Deep Dive: G5C02
The correct answer is A: The input voltage is multiplied by 4. If an input signal is applied to the secondary winding of a 4:1 voltage step-down transformer instead of the primary winding, the input voltage is multiplied by 4. A 4:1 step-down transformer (primary:secondary = 4:1) becomes a 1:4 step-up transformer when reversed (secondary:primary = 1:4, which is 4:1 step-up). For amateur radio operators, this explains transformer reversibility. Understanding this helps when using transformers.
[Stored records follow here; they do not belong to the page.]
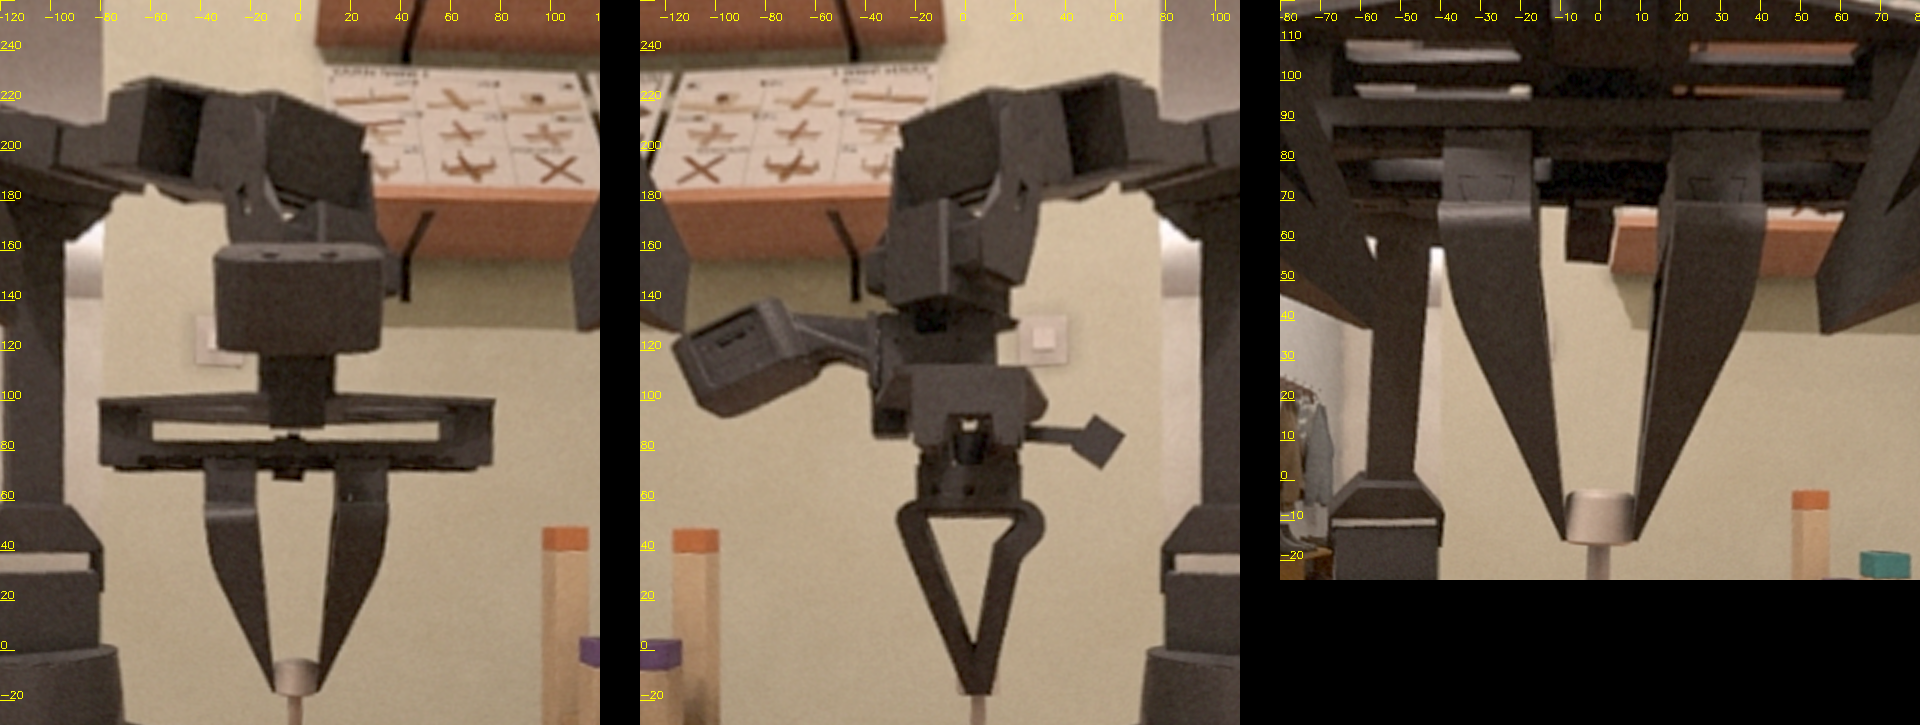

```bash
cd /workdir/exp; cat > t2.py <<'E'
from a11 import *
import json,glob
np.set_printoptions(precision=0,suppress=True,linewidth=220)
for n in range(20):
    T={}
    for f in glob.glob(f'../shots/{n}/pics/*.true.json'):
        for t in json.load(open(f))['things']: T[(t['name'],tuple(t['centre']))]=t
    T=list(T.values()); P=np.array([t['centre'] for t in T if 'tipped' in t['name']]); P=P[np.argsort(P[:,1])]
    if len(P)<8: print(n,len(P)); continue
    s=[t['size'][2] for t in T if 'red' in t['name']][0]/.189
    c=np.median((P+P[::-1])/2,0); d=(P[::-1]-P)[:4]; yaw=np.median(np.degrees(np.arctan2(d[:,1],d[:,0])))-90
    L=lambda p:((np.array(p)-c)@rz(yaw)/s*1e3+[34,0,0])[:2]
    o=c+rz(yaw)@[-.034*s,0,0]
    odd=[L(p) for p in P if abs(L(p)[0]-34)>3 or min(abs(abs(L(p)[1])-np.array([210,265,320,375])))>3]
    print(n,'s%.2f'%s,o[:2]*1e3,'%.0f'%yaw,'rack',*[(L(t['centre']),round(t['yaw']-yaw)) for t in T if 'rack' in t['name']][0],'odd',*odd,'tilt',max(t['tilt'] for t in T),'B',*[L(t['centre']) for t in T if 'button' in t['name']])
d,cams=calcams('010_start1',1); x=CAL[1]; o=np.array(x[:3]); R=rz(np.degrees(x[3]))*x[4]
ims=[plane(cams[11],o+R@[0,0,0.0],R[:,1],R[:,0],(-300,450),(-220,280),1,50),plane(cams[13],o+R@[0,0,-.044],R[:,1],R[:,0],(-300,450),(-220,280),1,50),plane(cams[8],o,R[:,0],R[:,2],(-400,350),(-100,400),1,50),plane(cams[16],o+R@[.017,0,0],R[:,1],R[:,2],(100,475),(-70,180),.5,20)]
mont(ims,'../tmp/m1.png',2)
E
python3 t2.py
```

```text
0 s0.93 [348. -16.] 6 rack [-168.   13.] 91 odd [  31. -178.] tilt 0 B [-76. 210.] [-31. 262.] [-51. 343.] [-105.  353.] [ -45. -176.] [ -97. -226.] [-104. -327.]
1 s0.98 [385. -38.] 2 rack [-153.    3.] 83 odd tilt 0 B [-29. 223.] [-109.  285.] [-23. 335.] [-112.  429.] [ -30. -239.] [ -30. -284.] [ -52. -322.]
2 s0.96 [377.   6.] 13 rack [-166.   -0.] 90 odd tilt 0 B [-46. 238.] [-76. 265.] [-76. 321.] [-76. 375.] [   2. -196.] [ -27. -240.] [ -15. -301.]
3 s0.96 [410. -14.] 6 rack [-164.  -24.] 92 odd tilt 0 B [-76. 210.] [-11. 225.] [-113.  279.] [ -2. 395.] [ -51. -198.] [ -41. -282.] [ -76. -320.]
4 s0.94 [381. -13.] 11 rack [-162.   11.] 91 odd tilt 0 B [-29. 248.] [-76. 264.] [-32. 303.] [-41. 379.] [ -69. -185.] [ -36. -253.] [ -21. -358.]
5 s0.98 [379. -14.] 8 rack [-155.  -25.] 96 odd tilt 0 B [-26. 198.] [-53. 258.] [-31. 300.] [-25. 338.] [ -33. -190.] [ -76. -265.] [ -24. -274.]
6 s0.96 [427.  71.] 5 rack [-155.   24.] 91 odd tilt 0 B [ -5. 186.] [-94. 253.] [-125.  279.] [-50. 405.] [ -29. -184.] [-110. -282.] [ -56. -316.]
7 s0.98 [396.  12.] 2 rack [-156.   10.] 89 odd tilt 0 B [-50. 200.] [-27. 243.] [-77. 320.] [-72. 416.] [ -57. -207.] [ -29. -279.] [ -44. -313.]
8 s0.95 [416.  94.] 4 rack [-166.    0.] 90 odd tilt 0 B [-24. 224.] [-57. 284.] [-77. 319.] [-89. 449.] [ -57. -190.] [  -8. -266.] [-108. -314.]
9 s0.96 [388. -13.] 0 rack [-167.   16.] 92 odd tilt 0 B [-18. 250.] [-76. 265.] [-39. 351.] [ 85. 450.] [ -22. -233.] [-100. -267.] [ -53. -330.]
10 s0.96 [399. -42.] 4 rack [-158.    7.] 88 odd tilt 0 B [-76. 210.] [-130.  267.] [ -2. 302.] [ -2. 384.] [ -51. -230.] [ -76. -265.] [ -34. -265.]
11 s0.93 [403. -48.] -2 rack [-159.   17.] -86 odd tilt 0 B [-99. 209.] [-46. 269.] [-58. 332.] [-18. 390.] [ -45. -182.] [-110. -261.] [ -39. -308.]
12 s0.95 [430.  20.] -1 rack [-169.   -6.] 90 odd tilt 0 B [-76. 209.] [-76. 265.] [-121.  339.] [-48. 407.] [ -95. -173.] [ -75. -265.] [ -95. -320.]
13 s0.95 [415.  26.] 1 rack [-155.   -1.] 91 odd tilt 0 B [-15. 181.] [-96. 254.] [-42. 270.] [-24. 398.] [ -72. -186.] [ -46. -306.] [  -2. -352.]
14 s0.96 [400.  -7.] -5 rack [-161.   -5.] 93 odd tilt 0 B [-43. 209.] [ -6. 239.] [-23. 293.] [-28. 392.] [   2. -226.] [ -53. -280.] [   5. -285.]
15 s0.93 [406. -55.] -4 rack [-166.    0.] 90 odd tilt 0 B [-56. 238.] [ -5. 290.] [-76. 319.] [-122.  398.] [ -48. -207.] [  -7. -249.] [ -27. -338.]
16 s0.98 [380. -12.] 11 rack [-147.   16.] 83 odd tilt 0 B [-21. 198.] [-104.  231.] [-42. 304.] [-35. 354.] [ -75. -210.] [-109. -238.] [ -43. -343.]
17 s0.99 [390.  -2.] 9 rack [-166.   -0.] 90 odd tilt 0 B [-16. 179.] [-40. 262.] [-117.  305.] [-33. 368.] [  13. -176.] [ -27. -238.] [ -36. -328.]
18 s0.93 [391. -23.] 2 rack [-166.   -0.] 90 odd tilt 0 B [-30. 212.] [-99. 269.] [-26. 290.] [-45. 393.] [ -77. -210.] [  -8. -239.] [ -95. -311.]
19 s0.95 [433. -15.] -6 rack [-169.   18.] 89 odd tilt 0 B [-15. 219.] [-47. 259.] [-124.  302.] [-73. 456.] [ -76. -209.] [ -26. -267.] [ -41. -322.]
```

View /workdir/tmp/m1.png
Why Other Answers Are Wrong
Option B: Incorrect. Input voltage isn't divided by 4 - when reversed, a 4:1 step-down becomes a 4:1 step-up, so voltage is multiplied, not divided. Option C: Incorrect. Additional resistance in series with primary isn't needed - the transformer works in reverse without additional resistance. Resistance isn't the issue. Option D: Incorrect. Additional resistance in parallel with secondary isn't needed - the transformer works in reverse without additional resistance. Resistance isn't the issue.
Exam Tip
4:1 step-down reversed = input voltage multiplied by 4. Think '4':1 step-down reversed = '4'× step-up. A 4:1 step-down (primary:secondary = 4:1) becomes 4:1 step-up when reversed (secondary:primary = 1:4 = 4:1 step-up). Not divided, not resistance needed - just multiplied.
Memory Aid
4:1 step-down reversed = input voltage multiplied by 4. Think '4':1 step-down reversed = '4'× step-up. Transformer ratio reverses when input/output are swapped. Transformers work in both directions.
Real-World Example
A 4:1 step-down transformer (primary 4 turns, secondary 1 turn). If you apply input to the secondary (1 turn) and take output from the primary (4 turns), it becomes a 4:1 step-up transformer. 120V input becomes 480V output (multiplied by 4). Transformers work in both directions.
Source & Coverage
Question Pool: 2023-2027 Question Pool
Subelement: G5C
Reference: 2023-2027 Question Pool · G5 - Electrical Principles
Key Concepts
Verified Content
Question from the official FCC General Class pool. Explanation reviewed by licensed amateur radio operators and mapped to the G5C topic.